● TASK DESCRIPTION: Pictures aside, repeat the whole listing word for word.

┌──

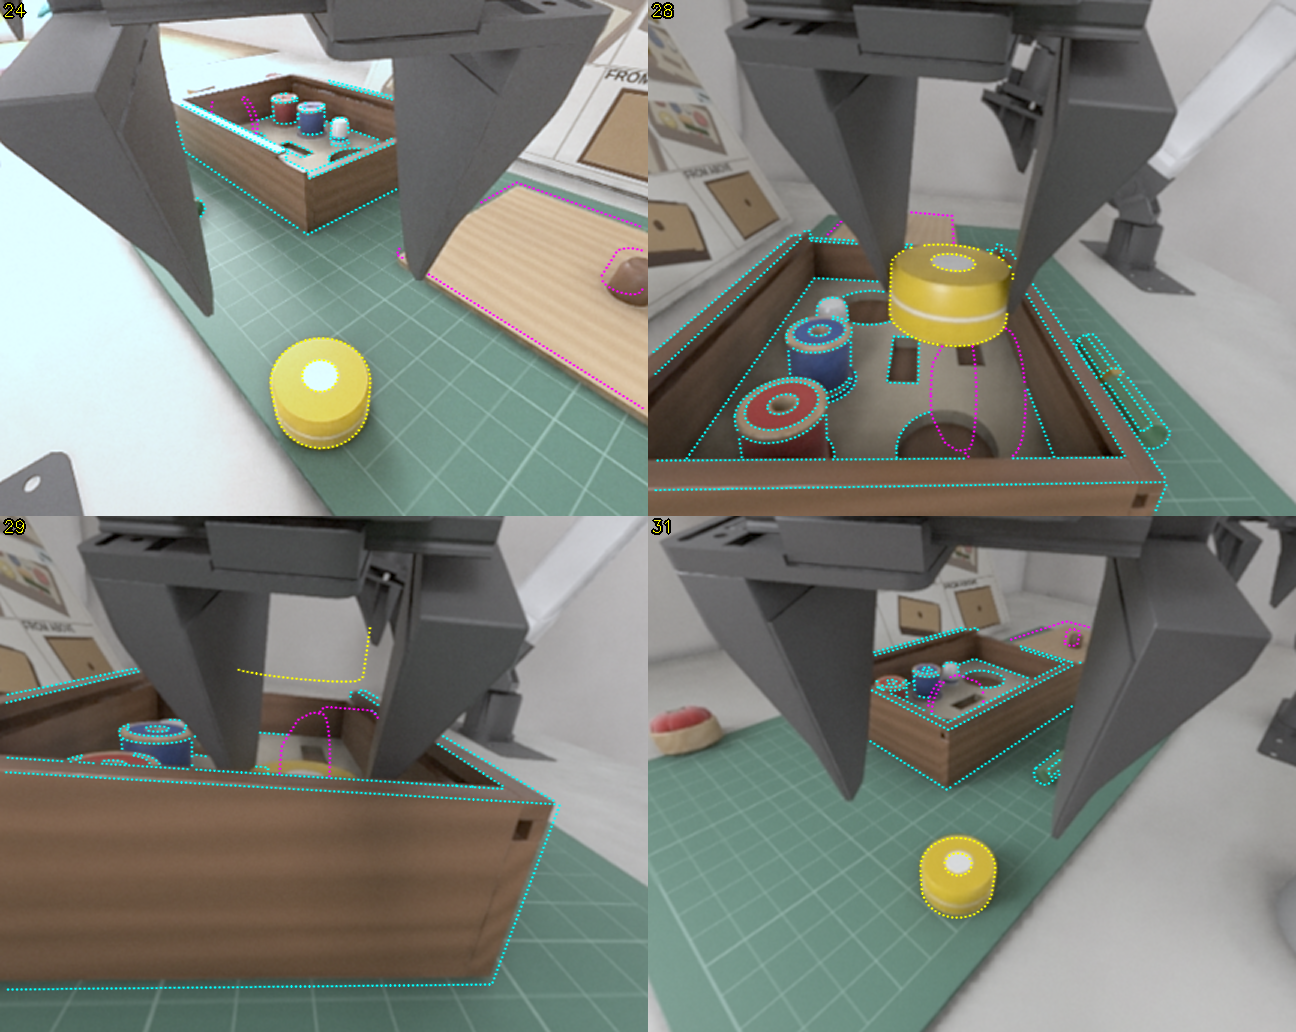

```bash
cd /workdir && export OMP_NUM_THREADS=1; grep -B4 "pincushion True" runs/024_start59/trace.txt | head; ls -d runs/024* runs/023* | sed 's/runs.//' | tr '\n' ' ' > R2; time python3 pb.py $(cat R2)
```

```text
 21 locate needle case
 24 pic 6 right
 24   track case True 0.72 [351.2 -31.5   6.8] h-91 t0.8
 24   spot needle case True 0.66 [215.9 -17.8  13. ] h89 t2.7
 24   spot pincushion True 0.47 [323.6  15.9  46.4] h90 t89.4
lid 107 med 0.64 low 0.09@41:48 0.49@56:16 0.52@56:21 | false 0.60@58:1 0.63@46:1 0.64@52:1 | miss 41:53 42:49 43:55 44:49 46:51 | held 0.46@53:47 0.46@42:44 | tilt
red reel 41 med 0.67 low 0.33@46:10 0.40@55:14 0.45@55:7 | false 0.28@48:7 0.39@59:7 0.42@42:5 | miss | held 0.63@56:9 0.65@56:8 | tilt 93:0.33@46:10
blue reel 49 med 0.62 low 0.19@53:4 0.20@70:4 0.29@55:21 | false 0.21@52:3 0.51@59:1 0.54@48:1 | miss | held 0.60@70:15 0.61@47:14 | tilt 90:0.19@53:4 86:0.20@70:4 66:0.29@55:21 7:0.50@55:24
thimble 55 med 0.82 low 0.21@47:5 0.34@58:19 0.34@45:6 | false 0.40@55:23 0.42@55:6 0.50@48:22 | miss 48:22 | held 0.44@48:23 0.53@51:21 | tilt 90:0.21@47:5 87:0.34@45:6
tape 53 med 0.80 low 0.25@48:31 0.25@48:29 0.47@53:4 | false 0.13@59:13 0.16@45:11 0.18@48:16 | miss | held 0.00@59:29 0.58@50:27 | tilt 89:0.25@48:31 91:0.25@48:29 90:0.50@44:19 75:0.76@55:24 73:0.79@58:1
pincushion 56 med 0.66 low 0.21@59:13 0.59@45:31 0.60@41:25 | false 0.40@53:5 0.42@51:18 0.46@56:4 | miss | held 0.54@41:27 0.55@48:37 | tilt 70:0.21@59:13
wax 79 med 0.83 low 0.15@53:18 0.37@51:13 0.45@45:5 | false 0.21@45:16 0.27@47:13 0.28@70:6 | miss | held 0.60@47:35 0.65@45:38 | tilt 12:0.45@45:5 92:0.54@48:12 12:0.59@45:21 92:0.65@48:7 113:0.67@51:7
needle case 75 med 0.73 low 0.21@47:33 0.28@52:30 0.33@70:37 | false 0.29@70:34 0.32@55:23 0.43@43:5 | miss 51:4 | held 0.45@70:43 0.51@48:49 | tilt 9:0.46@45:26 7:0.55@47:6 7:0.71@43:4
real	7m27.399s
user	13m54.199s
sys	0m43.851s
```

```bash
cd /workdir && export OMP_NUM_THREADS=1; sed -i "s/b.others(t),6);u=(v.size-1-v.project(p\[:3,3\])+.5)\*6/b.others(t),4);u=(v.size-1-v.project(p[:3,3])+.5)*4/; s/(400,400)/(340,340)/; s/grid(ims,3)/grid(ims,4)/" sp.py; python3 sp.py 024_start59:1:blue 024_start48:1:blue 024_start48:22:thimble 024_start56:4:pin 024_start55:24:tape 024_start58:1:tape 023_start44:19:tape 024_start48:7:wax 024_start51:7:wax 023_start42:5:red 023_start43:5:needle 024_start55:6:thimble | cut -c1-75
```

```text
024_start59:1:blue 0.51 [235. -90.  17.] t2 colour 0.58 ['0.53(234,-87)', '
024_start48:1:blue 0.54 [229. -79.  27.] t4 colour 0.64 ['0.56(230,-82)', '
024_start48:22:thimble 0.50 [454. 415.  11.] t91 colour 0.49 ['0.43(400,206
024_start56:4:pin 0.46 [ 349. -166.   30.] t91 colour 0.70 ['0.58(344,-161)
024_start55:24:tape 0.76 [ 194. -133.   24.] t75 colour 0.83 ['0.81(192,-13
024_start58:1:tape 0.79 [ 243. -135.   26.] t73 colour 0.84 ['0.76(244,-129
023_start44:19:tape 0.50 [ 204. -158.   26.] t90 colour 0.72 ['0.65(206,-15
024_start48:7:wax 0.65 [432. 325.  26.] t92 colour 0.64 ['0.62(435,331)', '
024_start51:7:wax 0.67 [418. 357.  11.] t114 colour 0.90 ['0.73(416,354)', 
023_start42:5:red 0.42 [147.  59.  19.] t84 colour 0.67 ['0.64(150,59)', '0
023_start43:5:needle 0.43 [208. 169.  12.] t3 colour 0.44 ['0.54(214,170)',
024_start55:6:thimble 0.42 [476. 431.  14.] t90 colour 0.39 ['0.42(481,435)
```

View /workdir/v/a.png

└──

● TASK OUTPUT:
```bash
cd /workdir && export OMP_NUM_THREADS=1; grep -B4 "pincushion True" runs/024_start59/trace.txt | head; ls -d runs/024* runs/023* | sed 's/runs.//' | tr '\n' ' ' > R2; time python3 pb.py $(cat R2)
```

```text
 21 locate needle case
 24 pic 6 right
 24   track case True 0.72 [351.2 -31.5   6.8] h-91 t0.8
 24   spot needle case True 0.66 [215.9 -17.8  13. ] h89 t2.7
 24   spot pincushion True 0.47 [323.6  15.9  46.4] h90 t89.4
lid 107 med 0.64 low 0.09@41:48 0.49@56:16 0.52@56:21 | false 0.60@58:1 0.63@46:1 0.64@52:1 | miss 41:53 42:49 43:55 44:49 46:51 | held 0.46@53:47 0.46@42:44 | tilt
red reel 41 med 0.67 low 0.33@46:10 0.40@55:14 0.45@55:7 | false 0.28@48:7 0.39@59:7 0.42@42:5 | miss | held 0.63@56:9 0.65@56:8 | tilt 93:0.33@46:10
blue reel 49 med 0.62 low 0.19@53:4 0.20@70:4 0.29@55:21 | false 0.21@52:3 0.51@59:1 0.54@48:1 | miss | held 0.60@70:15 0.61@47:14 | tilt 90:0.19@53:4 86:0.20@70:4 66:0.29@55:21 7:0.50@55:24
thimble 55 med 0.82 low 0.21@47:5 0.34@58:19 0.34@45:6 | false 0.40@55:23 0.42@55:6 0.50@48:22 | miss 48:22 | held 0.44@48:23 0.53@51:21 | tilt 90:0.21@47:5 87:0.34@45:6
tape 53 med 0.80 low 0.25@48:31 0.25@48:29 0.47@53:4 | false 0.13@59:13 0.16@45:11 0.18@48:16 | miss | held 0.00@59:29 0.58@50:27 | tilt 89:0.25@48:31 91:0.25@48:29 90:0.50@44:19 75:0.76@55:24 73:0.79@58:1
pincushion 56 med 0.66 low 0.21@59:13 0.59@45:31 0.60@41:25 | false 0.40@53:5 0.42@51:18 0.46@56:4 | miss | held 0.54@41:27 0.55@48:37 | tilt 70:0.21@59:13
wax 79 med 0.83 low 0.15@53:18 0.37@51:13 0.45@45:5 | false 0.21@45:16 0.27@47:13 0.28@70:6 | miss | held 0.60@47:35 0.65@45:38 | tilt 12:0.45@45:5 92:0.54@48:12 12:0.59@45:21 92:0.65@48:7 113:0.67@51:7
needle case 75 med 0.73 low 0.21@47:33 0.28@52:30 0.33@70:37 | false 0.29@70:34 0.32@55:23 0.43@43:5 | miss 51:4 | held 0.45@70:43 0.51@48:49 | tilt 9:0.46@45:26 7:0.55@47:6 7:0.71@43:4
real	7m27.399s
user	13m54.199s
sys	0m43.851s
```

```bash
cd /workdir && export OMP_NUM_THREADS=1; sed -i "s/b.others(t),6);u=(v.size-1-v.project(p\[:3,3\])+.5)\*6/b.others(t),4);u=(v.size-1-v.project(p[:3,3])+.5)*4/; s/(400,400)/(340,340)/; s/grid(ims,3)/grid(ims,4)/" sp.py; python3 sp.py 024_start59:1:blue 024_start48:1:blue 024_start48:22:thimble 024_start56:4:pin 024_start55:24:tape 024_start58:1:tape 023_start44:19:tape 024_start48:7:wax 024_start51:7:wax 023_start42:5:red 023_start43:5:needle 024_start55:6:thimble | cut -c1-75
```

```text
024_start59:1:blue 0.51 [235. -90.  17.] t2 colour 0.58 ['0.53(234,-87)', '
024_start48:1:blue 0.54 [229. -79.  27.] t4 colour 0.64 ['0.56(230,-82)', '
024_start48:22:thimble 0.50 [454. 415.  11.] t91 colour 0.49 ['0.43(400,206
024_start56:4:pin 0.46 [ 349. -166.   30.] t91 colour 0.70 ['0.58(344,-161)
024_start55:24:tape 0.76 [ 194. -133.   24.] t75 colour 0.83 ['0.81(192,-13
024_start58:1:tape 0.79 [ 243. -135.   26.] t73 colour 0.84 ['0.76(244,-129
023_start44:19:tape 0.50 [ 204. -158.   26.] t90 colour 0.72 ['0.65(206,-15
024_start48:7:wax 0.65 [432. 325.  26.] t92 colour 0.64 ['0.62(435,331)', '
024_start51:7:wax 0.67 [418. 357.  11.] t114 colour 0.90 ['0.73(416,354)', 
023_start42:5:red 0.42 [147.  59.  19.] t84 colour 0.67 ['0.64(150,59)', '0
023_start43:5:needle 0.43 [208. 169.  12.] t3 colour 0.44 ['0.54(214,170)',
024_start55:6:thimble 0.42 [476. 431.  14.] t90 colour 0.39 ['0.42(481,435)
```

View /workdir/v/a.png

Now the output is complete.